I think their relation to goldsmithing is relevant. Ingrid Bärndal works with traditional goldsmithing techniques and says, “the things I can achieve with polypropylene I cannot do with metal.” For Agnieszka Knap, art jewelry is closely related to goldsmith craft and ancient techniques such as enameling. Åsa Lockner starts with traditional materials and shapes, but stretches the boundaries of how material is perceived. She has clear references to classic jewelry. Hedvig Westermark is an educated goldsmith and has for over 20 years developed her art by returning to recognizable shapes. Jelizaveta Suska learned classical techniques in Latvia. She uses polymer covered with crusted marble and creates an illusion of solid stone. For the rear and supporting details she uses valuable metals like gold, titanium, and silver. She has interesting mind maps to show.
In terms of your own collection, I understand it’s primarily Swedish jewelry. Beyond that, does your collection have a particular focus, and do you have plans to broaden it? Why or why not?
Inger Wästberg: My personal taste determines the selection. I never planned to make a collection, so I had no strategy. The intention was to wear it myself.
The Swedish tradition of working with silver is strong. The oldest known silver mine dates back to 1360. My first group of jewelry came from Nutida Svenskt Silver (a cooperative of artists) and LOD, a group of seven silver and metal artists who share a combined studio and gallery in Stockholm to keep silver production alive.
My preference is for works that mirror political and societal issues. I have had a focus on gender issues, sustainability, nomadism, and of course jewelry with historical references. That means jewelry that often challenges the conventional notion of what is beautiful and reaches beyond decoration with conceptual qualities. Here are some examples:
Carolina Gimeno recognizes herself as a Latin American jeweler educated in Europe. She has been collecting socks to work with, a material that comes from both women and men, not being gender specific. By transforming these into vaginas, she is seeing how this could lead to discussions. Now it associates to Donald Trump’s pussy grabbing.
Tobias Alm wishes to challenge and question the culture of masculinity that surrounds him and to contribute to an analysis and reformation of gender structures.

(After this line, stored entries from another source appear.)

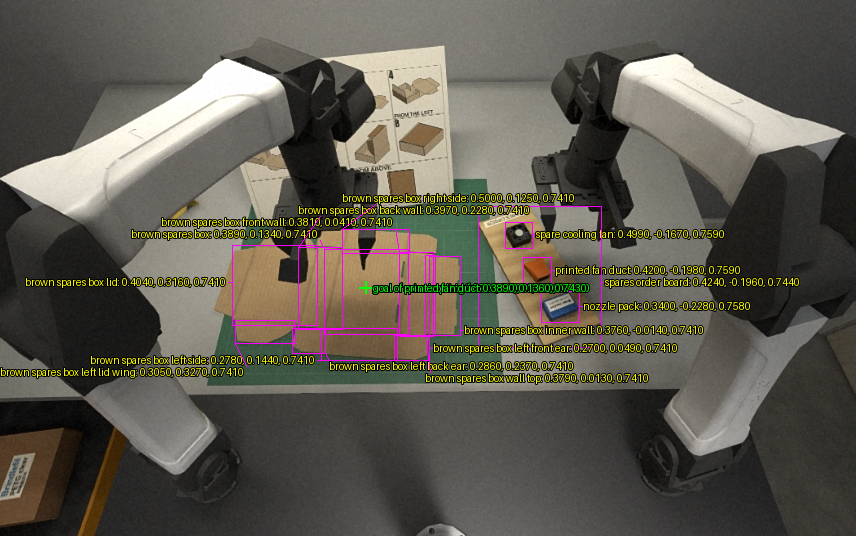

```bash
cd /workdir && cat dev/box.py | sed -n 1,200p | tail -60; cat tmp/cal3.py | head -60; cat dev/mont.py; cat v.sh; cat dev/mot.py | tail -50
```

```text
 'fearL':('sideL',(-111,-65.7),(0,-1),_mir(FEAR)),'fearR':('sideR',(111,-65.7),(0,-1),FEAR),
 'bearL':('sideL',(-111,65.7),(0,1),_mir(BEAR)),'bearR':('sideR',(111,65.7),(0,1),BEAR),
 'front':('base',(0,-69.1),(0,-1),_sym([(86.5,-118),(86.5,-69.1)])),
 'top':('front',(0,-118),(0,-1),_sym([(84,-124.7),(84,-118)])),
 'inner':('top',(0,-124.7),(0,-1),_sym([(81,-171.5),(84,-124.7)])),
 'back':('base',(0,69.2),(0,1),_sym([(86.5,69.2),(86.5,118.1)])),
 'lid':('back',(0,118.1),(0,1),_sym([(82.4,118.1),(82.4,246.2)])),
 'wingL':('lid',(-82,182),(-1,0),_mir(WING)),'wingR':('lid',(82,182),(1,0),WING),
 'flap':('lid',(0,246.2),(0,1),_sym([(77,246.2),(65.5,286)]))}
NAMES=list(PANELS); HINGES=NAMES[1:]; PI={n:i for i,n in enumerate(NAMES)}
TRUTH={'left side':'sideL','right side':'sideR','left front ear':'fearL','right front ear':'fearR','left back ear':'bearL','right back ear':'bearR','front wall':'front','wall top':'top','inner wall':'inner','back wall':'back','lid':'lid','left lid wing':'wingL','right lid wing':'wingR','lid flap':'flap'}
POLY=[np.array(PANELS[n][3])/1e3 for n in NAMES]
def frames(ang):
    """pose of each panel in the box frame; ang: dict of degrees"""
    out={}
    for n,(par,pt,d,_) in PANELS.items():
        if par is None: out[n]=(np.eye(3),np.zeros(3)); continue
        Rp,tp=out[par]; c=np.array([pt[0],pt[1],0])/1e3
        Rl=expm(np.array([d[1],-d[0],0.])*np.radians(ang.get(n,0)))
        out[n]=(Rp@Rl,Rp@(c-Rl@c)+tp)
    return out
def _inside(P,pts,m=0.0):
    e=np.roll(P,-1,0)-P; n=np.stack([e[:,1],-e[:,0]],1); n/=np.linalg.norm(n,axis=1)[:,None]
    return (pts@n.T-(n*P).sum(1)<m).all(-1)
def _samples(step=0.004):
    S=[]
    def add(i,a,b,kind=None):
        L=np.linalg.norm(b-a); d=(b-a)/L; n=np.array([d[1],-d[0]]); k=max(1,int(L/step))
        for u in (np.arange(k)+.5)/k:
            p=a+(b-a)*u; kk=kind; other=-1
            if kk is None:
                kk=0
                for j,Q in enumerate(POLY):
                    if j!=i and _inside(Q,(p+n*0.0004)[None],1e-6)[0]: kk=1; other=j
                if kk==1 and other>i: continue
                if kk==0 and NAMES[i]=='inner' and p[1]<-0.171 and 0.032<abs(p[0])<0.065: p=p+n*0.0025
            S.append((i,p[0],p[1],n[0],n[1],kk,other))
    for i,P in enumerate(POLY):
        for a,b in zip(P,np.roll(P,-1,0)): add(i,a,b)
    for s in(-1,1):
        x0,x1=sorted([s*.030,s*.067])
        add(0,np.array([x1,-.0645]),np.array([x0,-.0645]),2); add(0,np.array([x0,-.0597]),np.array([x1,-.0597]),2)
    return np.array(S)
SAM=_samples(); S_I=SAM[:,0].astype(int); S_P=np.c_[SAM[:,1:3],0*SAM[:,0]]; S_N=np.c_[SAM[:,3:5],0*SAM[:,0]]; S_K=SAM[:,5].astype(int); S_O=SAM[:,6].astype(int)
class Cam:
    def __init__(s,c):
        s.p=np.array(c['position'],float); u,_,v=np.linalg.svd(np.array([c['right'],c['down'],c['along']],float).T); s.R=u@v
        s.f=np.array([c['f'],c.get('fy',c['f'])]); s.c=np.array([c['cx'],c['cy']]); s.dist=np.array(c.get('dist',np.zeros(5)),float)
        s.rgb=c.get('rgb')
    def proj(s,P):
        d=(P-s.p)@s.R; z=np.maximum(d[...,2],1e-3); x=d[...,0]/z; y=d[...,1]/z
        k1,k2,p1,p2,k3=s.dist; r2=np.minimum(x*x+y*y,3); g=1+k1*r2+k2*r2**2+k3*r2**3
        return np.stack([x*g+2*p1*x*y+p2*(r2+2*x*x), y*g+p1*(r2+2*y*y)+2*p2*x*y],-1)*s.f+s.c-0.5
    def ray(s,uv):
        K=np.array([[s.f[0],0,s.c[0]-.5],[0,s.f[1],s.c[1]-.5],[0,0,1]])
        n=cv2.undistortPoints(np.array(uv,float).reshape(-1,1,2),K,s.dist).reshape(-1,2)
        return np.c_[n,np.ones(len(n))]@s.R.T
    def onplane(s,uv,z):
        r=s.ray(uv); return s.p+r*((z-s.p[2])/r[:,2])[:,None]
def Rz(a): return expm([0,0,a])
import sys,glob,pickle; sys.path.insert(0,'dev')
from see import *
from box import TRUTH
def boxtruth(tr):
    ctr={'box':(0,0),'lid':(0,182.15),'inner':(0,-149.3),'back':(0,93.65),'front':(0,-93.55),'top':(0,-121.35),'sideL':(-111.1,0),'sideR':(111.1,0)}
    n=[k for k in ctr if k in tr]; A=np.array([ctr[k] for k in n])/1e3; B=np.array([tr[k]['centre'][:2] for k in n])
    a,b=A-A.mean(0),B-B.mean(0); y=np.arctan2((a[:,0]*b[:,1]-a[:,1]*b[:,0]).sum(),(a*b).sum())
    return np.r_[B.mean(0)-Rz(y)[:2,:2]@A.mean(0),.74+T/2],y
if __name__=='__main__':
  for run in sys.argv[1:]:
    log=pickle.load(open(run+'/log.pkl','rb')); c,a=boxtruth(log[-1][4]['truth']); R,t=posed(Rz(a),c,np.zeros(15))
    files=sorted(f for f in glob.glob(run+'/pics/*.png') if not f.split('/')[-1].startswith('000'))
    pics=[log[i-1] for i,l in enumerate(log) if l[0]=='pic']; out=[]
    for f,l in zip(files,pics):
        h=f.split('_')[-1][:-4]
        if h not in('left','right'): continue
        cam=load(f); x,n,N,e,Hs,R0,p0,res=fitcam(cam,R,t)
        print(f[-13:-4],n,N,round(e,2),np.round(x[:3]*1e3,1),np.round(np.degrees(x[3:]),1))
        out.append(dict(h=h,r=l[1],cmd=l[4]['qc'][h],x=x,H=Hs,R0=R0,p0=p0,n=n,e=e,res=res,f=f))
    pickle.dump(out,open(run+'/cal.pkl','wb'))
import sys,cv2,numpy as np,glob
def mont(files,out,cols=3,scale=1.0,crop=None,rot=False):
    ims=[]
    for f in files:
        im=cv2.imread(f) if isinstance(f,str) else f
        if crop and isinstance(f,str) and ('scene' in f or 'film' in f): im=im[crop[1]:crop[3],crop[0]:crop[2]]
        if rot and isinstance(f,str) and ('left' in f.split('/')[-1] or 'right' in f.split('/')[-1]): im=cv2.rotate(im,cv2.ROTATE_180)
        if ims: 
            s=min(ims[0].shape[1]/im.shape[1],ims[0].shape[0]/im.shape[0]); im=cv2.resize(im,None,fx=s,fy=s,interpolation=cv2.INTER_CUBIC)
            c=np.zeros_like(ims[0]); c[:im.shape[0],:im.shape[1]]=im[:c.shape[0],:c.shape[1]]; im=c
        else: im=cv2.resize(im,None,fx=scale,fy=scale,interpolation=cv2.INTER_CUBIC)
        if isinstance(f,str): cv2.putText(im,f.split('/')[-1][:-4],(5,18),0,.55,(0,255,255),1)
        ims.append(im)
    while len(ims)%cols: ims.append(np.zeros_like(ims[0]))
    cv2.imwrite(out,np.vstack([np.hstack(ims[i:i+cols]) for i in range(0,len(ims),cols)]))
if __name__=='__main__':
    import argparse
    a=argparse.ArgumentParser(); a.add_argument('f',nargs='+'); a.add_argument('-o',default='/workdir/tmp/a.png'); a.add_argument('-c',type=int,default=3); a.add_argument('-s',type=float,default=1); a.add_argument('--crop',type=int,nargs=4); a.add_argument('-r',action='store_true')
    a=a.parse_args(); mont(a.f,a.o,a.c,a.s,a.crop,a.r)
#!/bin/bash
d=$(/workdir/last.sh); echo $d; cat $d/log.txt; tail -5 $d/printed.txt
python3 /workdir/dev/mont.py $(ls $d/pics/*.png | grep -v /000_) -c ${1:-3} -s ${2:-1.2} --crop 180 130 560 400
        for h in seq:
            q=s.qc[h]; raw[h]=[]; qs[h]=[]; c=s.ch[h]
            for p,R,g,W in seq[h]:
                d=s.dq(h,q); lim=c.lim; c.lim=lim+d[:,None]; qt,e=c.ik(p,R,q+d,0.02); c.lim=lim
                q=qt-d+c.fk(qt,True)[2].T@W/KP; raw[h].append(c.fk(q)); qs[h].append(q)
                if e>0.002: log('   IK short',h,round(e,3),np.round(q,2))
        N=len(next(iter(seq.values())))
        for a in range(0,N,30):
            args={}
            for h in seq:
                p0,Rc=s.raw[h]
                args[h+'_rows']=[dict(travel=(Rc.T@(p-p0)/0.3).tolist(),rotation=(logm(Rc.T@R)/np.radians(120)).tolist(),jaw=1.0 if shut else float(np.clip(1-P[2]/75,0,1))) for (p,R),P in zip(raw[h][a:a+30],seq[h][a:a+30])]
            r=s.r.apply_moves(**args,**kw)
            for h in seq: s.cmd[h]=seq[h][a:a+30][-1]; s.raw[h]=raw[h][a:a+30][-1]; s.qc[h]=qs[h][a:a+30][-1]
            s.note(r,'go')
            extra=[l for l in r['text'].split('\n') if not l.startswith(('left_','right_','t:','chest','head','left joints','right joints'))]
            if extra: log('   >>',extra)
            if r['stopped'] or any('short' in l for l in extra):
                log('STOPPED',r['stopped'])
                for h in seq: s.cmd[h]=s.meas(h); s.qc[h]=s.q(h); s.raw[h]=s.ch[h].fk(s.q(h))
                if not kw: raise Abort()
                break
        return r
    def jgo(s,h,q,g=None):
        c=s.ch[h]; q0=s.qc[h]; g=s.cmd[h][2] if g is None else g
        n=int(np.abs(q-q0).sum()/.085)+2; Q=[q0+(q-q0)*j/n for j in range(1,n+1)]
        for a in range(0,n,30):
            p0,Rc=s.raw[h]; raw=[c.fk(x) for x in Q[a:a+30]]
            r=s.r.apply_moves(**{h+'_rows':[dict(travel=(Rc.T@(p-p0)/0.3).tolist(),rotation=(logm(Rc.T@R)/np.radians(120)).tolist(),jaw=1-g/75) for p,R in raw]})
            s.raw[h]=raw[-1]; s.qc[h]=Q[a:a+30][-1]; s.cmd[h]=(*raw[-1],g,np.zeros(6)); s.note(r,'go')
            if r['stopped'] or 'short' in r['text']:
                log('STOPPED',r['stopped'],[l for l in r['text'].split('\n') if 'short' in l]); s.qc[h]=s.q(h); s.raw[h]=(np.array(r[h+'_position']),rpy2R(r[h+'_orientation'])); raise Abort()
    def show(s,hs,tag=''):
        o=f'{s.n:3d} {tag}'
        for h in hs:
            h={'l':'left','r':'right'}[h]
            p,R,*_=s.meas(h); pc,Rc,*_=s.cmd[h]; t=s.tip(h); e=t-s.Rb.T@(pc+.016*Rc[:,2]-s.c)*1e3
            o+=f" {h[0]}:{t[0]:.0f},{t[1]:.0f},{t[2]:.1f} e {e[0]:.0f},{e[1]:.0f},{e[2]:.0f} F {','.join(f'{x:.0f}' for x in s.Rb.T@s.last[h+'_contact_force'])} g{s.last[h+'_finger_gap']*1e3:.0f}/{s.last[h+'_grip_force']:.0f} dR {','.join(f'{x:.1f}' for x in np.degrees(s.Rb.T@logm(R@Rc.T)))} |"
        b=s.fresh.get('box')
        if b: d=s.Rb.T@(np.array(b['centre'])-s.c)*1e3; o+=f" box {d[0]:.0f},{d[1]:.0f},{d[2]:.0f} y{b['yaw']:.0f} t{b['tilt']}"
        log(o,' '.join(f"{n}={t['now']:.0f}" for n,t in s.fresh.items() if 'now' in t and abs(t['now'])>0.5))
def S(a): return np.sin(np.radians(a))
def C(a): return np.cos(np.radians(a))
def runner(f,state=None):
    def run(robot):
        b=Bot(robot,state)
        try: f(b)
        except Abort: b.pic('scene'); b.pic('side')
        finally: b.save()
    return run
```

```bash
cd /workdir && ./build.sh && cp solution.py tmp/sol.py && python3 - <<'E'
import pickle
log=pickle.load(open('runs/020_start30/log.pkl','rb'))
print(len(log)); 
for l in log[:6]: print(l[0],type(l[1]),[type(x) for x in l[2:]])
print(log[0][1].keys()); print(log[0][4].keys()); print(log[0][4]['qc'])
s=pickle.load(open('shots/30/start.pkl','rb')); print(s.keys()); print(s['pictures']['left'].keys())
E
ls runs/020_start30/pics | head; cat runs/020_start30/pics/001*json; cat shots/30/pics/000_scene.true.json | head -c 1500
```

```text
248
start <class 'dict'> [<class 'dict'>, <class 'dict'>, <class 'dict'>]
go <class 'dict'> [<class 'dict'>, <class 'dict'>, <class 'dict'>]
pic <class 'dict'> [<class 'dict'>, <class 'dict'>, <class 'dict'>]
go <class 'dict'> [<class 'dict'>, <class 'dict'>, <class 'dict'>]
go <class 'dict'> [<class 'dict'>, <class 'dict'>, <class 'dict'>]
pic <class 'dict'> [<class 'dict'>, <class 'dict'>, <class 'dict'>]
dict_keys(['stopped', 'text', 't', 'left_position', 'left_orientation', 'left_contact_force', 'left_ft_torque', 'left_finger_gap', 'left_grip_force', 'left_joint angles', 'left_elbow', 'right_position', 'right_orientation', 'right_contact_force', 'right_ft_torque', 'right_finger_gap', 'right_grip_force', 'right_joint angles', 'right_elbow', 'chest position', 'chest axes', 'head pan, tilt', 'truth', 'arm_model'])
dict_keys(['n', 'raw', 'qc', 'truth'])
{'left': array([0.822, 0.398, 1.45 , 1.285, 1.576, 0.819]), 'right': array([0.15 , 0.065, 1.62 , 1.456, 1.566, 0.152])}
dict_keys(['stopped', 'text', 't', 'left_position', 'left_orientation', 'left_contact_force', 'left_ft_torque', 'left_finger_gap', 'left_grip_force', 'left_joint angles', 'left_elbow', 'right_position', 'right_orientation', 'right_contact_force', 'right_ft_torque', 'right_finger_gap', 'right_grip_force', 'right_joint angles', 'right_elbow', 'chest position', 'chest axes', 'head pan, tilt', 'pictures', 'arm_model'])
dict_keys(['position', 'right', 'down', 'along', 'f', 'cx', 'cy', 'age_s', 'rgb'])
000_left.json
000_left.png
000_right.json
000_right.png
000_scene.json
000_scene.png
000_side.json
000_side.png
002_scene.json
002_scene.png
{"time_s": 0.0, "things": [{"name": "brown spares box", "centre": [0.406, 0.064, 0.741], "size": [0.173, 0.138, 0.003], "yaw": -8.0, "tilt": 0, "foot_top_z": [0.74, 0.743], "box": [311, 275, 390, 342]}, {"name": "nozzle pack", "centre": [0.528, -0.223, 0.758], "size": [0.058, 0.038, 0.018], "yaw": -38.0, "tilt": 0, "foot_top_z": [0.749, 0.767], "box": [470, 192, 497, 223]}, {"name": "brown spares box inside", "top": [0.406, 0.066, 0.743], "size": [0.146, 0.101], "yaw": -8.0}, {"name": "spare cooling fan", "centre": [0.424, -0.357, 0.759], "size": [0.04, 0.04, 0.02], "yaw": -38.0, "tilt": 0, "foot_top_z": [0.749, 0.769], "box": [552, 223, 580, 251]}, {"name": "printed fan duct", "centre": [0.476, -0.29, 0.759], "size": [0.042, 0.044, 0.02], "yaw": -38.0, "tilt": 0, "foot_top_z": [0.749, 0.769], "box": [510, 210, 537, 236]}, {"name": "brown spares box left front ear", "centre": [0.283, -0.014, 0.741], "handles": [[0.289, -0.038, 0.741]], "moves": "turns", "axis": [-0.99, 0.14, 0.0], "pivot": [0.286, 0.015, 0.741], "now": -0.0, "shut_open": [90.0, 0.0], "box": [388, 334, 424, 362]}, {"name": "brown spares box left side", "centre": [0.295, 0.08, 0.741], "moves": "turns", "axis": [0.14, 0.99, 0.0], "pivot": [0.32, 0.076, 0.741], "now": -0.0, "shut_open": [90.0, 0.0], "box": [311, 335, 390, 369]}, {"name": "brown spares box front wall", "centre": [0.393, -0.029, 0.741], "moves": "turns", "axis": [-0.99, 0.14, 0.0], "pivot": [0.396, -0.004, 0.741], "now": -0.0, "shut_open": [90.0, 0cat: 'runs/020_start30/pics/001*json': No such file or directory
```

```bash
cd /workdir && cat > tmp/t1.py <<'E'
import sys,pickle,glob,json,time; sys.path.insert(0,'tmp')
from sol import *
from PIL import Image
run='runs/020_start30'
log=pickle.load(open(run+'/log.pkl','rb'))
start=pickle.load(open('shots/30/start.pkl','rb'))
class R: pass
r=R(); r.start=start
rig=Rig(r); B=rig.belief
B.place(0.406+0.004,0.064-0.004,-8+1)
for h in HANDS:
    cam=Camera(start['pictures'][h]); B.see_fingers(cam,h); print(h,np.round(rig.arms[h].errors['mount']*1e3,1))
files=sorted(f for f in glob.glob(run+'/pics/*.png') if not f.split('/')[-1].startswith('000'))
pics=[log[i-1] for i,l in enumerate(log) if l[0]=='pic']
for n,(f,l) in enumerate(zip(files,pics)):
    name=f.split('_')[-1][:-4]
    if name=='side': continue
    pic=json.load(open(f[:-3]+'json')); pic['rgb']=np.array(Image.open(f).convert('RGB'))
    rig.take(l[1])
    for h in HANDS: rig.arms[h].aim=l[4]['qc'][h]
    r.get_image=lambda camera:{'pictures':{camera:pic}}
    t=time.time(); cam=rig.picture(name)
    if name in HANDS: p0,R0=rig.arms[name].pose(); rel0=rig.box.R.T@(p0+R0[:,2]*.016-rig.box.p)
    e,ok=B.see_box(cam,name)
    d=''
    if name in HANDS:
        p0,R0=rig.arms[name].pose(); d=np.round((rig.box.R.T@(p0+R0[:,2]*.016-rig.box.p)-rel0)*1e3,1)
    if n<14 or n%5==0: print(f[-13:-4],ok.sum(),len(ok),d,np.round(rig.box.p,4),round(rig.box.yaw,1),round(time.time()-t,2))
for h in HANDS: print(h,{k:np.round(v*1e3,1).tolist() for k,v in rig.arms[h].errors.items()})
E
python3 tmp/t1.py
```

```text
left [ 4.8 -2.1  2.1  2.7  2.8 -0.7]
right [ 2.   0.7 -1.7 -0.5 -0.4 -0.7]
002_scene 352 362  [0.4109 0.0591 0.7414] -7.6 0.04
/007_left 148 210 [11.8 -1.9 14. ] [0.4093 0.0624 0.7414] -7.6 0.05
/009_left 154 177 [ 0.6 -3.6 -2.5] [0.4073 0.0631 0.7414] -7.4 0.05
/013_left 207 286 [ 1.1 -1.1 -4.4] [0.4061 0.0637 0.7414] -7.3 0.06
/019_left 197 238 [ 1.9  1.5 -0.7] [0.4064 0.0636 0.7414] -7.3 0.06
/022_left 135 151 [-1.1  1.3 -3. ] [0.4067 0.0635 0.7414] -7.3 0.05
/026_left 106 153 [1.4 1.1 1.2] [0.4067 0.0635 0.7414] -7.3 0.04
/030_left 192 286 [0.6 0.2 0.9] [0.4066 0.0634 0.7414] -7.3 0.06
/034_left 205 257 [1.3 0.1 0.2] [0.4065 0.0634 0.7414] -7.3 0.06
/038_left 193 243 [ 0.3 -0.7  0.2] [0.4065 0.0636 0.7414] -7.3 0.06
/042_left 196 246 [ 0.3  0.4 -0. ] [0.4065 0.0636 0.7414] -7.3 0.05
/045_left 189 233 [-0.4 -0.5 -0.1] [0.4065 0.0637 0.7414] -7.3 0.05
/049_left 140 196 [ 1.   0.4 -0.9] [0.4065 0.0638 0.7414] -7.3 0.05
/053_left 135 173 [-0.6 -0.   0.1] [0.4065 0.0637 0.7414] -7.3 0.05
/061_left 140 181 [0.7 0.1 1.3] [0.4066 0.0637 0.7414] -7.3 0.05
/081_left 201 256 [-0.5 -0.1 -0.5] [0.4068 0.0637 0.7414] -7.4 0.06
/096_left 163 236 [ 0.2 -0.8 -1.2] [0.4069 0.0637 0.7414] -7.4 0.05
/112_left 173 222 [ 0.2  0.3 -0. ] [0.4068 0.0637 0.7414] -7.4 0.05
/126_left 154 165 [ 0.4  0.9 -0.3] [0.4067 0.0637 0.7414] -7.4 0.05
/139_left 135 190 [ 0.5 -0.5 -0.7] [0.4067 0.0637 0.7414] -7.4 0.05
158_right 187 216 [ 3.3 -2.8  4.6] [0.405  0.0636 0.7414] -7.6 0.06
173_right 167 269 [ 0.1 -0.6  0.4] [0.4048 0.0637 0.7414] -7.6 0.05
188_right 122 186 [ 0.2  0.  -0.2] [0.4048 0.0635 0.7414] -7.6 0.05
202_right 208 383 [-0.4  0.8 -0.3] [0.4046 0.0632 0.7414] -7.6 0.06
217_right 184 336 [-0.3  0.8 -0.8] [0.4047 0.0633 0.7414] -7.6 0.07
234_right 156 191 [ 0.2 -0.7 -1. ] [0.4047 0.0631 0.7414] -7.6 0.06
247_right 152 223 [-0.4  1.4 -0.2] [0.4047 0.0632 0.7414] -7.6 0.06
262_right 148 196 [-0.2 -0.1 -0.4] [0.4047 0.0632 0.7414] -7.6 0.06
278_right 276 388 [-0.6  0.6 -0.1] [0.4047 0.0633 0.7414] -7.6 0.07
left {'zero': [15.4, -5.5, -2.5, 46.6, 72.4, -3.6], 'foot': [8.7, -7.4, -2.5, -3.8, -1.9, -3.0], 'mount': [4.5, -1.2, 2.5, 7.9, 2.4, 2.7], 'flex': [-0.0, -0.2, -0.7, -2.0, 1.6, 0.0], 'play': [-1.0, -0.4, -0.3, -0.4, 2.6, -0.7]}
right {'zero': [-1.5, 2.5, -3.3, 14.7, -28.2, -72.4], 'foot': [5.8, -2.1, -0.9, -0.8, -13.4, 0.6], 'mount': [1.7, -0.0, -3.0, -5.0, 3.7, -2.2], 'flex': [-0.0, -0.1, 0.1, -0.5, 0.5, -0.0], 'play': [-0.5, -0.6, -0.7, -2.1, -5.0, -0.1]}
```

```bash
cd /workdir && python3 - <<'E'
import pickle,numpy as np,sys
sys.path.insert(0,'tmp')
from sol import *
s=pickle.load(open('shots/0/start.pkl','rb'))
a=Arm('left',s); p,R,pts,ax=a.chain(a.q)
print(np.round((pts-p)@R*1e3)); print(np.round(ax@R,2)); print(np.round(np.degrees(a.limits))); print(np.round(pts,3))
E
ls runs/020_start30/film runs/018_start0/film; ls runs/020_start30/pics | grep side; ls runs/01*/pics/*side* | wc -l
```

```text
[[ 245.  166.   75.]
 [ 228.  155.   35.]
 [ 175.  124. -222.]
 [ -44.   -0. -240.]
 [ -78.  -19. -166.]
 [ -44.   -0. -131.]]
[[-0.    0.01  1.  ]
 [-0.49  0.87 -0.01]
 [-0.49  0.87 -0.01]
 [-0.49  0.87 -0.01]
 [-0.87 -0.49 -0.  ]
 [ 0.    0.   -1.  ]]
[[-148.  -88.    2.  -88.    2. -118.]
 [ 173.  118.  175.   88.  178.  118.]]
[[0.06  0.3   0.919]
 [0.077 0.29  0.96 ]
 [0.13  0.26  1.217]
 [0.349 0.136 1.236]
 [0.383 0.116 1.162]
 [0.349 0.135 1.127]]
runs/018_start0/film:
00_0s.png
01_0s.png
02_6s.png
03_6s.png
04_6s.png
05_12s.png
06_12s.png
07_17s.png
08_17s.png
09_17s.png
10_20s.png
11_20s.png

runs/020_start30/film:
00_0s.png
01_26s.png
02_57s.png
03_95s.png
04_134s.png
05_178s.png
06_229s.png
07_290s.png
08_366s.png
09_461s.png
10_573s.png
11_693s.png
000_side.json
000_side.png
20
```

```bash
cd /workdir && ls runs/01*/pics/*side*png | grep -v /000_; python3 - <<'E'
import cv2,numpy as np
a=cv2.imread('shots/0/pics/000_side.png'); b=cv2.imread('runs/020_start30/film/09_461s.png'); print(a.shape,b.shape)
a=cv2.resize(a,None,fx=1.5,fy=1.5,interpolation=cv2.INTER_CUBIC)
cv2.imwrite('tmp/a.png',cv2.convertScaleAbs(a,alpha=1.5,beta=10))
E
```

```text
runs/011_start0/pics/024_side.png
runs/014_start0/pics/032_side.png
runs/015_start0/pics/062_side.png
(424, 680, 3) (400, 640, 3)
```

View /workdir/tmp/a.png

The most recent piece I’ve acquired is a work by Xiaodai Huang. She elaborates on the influence industrial production imposes on biological features. Her inspiration comes from the Fukushima nuclear explosion.
The war in Syria is reflected in this work by Sofia Zarari Antilogos, who lived on Lesbos when the big influx of Syrian refuges occurred.
Later this fall, you’re going to be one of the jurors for the 2018 AJF Artist Award. What are you looking forward to in this experience? As a collector, what do you feel you can contribute to the process?
Inger Wästberg: It will be scary and difficult to judge online without being able to touch and handle the objects and see their scale. I’ve had the opportunity to spend plenty of time visiting many exhibitions in different places, and hope to take part in discovering new talent and new developments.
As a collector, what advice would you give to emerging artists just starting their studio practice?
Inger Wästberg: Don’t be shy! Try to identify collectors and contact them and invite them to come and visit. You must have business cards to hand out. It’s extremely important to have good photos of your work and a good website.
Is there anything particularly exciting you’ve seen, heard, or read lately that you’d like to share?
Inger Wästberg: Congratulations to Anne Dressen, the curator of the exhibition MEDUSA, at the Musée d’Art Moderne in Paris. Organizing a jewelry exhibition in a modern art museum is a fantastic event, as jewelry is often an art-world taboo. Everyone interested in this field should try to visit that exhibit or buy the catalog. On loan to the exhibition is my favorite brooch, by Hanna Hedman.
Thank you, Inger! I’m looking forward to working with you on the 2018 Artist Award!